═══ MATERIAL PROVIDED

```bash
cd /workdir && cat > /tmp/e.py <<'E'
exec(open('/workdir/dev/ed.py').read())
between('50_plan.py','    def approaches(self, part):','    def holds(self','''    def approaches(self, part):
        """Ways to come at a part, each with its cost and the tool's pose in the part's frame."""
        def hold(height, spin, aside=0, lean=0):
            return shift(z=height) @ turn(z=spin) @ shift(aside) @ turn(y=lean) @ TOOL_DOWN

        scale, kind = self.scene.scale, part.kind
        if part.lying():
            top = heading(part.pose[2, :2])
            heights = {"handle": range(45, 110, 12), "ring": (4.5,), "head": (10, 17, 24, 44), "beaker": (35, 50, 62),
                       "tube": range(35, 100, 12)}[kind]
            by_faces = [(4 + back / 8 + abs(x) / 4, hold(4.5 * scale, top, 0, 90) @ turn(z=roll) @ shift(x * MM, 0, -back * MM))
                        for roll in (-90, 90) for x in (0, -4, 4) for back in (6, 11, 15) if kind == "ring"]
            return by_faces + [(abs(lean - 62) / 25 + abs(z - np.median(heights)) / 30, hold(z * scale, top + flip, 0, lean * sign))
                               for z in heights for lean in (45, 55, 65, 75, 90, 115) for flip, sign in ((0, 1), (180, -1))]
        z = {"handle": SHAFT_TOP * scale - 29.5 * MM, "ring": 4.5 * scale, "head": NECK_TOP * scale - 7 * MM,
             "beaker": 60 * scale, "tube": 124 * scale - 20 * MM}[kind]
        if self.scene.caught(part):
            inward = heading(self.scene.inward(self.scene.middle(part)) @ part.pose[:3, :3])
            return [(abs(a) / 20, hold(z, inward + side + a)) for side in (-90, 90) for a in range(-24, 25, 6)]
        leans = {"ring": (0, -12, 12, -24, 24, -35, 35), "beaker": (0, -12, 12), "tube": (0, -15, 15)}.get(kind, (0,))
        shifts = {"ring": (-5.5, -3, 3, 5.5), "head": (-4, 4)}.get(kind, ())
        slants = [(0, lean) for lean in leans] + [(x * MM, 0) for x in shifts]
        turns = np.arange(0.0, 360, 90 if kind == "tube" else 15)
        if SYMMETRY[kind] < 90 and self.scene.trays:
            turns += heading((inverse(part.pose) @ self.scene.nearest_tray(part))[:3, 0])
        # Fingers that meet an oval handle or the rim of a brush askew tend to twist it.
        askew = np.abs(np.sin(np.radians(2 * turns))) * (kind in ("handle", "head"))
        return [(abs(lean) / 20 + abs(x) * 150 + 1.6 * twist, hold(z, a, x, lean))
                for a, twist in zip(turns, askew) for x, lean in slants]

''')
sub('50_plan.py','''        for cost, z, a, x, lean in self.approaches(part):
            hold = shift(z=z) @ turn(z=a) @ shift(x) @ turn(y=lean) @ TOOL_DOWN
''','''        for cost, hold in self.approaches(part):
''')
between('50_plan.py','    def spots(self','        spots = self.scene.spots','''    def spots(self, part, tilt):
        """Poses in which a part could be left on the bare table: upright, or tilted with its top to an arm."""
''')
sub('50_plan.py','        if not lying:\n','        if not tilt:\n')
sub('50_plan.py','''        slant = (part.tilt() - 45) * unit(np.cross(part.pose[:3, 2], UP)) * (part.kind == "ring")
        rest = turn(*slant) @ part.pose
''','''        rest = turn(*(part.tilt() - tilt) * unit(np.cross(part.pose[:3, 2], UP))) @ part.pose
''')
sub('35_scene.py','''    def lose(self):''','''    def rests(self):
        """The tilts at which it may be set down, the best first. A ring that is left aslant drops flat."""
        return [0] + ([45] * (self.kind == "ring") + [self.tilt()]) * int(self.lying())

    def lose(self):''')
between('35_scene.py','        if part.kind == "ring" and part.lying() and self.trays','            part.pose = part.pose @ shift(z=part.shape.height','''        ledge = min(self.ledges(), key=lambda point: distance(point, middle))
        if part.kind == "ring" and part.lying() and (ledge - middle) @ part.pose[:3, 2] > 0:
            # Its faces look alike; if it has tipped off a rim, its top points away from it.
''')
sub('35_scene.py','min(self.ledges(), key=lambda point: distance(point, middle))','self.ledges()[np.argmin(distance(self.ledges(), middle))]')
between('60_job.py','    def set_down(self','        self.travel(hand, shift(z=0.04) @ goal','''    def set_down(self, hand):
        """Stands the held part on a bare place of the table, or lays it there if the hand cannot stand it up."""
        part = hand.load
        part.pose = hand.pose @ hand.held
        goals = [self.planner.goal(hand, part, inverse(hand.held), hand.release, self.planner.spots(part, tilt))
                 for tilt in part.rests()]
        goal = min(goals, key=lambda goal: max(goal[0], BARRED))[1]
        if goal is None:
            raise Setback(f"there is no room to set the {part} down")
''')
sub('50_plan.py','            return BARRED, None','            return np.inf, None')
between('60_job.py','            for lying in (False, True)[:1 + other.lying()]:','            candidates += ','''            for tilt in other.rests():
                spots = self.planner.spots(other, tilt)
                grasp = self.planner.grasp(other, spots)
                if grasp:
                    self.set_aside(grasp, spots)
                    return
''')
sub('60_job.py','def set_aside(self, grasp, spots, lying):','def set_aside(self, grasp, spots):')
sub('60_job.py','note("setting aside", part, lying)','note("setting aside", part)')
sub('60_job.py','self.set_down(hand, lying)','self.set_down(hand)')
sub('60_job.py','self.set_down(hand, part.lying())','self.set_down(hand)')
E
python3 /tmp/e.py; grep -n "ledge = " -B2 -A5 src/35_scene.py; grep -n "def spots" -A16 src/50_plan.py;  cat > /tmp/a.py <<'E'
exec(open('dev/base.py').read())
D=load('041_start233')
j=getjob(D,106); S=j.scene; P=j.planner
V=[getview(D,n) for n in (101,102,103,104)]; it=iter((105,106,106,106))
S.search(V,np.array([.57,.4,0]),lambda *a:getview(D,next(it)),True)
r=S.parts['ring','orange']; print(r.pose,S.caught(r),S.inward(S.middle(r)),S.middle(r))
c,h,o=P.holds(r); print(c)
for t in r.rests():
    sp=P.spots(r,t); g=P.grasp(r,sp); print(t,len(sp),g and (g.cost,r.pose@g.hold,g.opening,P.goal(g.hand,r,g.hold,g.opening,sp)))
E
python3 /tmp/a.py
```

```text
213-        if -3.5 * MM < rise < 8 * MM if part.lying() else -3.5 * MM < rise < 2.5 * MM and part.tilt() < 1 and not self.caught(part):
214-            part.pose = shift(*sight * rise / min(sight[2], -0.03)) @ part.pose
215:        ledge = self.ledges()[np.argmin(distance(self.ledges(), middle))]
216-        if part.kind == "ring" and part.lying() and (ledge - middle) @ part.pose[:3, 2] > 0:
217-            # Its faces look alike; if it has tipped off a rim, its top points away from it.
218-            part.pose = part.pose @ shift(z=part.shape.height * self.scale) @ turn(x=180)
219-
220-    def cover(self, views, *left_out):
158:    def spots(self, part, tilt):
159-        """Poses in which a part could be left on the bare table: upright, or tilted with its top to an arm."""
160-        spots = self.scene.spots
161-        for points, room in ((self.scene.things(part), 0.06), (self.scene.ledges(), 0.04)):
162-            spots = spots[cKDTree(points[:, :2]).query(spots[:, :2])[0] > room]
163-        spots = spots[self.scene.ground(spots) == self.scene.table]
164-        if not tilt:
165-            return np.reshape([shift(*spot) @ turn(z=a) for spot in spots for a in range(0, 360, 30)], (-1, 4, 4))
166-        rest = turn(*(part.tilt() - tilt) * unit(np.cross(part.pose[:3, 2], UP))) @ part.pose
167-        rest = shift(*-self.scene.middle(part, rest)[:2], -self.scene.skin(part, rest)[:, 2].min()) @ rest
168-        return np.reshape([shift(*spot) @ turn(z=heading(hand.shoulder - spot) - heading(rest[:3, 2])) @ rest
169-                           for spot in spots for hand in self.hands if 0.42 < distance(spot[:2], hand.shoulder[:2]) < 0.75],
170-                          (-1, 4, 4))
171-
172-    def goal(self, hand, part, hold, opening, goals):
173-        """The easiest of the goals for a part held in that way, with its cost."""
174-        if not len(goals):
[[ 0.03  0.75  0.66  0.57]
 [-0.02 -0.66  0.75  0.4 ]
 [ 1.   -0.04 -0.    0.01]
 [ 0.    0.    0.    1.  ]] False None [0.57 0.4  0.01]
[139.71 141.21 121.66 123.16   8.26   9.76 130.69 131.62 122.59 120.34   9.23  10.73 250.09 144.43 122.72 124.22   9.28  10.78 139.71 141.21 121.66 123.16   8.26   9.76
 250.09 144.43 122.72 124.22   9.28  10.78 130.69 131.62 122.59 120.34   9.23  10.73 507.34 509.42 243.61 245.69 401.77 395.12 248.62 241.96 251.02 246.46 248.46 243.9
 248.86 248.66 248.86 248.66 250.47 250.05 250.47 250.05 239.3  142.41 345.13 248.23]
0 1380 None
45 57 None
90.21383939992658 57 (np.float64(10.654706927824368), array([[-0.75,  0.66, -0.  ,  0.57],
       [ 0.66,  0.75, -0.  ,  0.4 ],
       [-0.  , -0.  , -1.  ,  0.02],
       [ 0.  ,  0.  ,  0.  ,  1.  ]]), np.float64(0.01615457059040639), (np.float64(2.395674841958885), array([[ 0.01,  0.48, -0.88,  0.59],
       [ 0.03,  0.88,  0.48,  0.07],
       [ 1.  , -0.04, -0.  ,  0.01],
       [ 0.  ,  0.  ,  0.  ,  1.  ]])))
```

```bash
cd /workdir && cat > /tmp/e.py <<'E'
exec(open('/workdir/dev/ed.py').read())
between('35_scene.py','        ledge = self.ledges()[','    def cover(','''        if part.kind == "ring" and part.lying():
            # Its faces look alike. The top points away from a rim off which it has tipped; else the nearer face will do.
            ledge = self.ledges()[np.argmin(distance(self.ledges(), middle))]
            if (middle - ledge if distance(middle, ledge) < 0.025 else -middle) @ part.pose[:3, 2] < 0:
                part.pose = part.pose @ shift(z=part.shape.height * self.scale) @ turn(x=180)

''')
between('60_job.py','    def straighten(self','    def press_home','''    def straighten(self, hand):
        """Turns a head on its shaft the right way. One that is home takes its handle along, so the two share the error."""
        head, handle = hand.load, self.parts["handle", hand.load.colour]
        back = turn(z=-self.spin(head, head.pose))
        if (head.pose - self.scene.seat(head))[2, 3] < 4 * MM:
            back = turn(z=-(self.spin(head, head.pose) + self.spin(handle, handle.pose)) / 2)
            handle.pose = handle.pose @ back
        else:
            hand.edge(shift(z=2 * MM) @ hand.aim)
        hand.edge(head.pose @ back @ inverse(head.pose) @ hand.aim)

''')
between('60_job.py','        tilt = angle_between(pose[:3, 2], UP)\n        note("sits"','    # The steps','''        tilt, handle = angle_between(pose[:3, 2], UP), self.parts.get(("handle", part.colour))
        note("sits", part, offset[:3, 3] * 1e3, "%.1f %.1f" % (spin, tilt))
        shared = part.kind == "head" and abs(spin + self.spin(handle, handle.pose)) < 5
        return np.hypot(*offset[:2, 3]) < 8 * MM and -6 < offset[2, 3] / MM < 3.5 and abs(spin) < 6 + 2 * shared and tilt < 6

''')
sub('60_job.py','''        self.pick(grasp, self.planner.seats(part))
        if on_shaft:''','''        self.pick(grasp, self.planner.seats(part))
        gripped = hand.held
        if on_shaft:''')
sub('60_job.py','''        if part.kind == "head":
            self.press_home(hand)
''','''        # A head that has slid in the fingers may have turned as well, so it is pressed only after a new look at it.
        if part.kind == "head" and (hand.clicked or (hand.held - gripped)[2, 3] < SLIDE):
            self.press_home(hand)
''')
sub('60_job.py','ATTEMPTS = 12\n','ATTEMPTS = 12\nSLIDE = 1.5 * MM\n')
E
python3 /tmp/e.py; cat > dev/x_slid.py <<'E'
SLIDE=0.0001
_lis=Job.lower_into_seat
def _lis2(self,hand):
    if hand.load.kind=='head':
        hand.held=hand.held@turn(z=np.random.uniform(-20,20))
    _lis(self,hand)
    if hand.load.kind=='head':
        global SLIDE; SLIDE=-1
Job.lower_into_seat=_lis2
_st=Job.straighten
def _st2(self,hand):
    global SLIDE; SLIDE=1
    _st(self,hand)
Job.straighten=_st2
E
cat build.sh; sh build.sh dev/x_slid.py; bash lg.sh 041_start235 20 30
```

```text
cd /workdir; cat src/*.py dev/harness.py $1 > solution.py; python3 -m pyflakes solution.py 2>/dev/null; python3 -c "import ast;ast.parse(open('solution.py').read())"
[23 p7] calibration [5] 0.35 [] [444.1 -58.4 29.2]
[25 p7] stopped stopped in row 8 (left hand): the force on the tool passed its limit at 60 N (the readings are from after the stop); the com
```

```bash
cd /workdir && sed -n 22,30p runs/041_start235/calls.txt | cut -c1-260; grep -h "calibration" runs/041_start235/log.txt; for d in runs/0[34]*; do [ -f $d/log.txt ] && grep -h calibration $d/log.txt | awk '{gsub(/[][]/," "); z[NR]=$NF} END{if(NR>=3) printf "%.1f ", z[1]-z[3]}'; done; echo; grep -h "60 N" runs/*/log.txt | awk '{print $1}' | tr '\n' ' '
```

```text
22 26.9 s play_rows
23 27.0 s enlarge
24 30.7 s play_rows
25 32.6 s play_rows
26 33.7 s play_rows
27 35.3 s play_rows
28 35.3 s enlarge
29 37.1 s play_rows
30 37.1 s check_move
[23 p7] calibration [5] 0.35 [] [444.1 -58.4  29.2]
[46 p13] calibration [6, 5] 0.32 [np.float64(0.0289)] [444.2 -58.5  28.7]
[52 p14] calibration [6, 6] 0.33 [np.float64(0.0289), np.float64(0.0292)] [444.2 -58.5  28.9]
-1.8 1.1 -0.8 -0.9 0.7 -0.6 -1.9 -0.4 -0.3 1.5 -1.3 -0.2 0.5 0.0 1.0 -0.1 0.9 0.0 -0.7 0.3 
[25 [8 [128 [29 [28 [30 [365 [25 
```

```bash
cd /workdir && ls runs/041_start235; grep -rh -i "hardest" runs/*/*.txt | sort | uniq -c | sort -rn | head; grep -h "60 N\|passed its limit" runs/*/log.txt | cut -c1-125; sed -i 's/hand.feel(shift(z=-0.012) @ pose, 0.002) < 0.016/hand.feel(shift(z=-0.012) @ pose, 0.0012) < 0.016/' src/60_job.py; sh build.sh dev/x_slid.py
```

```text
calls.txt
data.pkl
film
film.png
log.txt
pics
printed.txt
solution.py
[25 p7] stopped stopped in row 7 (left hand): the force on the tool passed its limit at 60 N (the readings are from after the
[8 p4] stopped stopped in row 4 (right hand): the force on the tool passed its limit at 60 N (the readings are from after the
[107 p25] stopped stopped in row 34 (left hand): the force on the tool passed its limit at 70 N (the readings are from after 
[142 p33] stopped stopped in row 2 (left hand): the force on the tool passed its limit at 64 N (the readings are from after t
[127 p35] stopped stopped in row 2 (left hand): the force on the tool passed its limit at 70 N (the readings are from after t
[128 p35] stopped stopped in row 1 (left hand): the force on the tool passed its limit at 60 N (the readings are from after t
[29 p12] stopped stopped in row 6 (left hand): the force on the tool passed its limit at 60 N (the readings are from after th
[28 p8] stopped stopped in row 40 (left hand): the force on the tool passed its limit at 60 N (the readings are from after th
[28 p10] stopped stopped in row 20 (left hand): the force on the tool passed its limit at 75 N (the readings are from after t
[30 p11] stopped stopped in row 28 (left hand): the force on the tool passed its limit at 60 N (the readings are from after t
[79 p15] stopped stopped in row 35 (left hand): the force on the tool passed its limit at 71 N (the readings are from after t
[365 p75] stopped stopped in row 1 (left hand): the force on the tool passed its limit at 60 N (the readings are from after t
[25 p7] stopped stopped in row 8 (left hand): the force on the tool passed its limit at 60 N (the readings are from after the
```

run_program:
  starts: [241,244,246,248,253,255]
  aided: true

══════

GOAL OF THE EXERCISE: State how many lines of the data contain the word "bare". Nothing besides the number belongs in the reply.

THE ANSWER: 3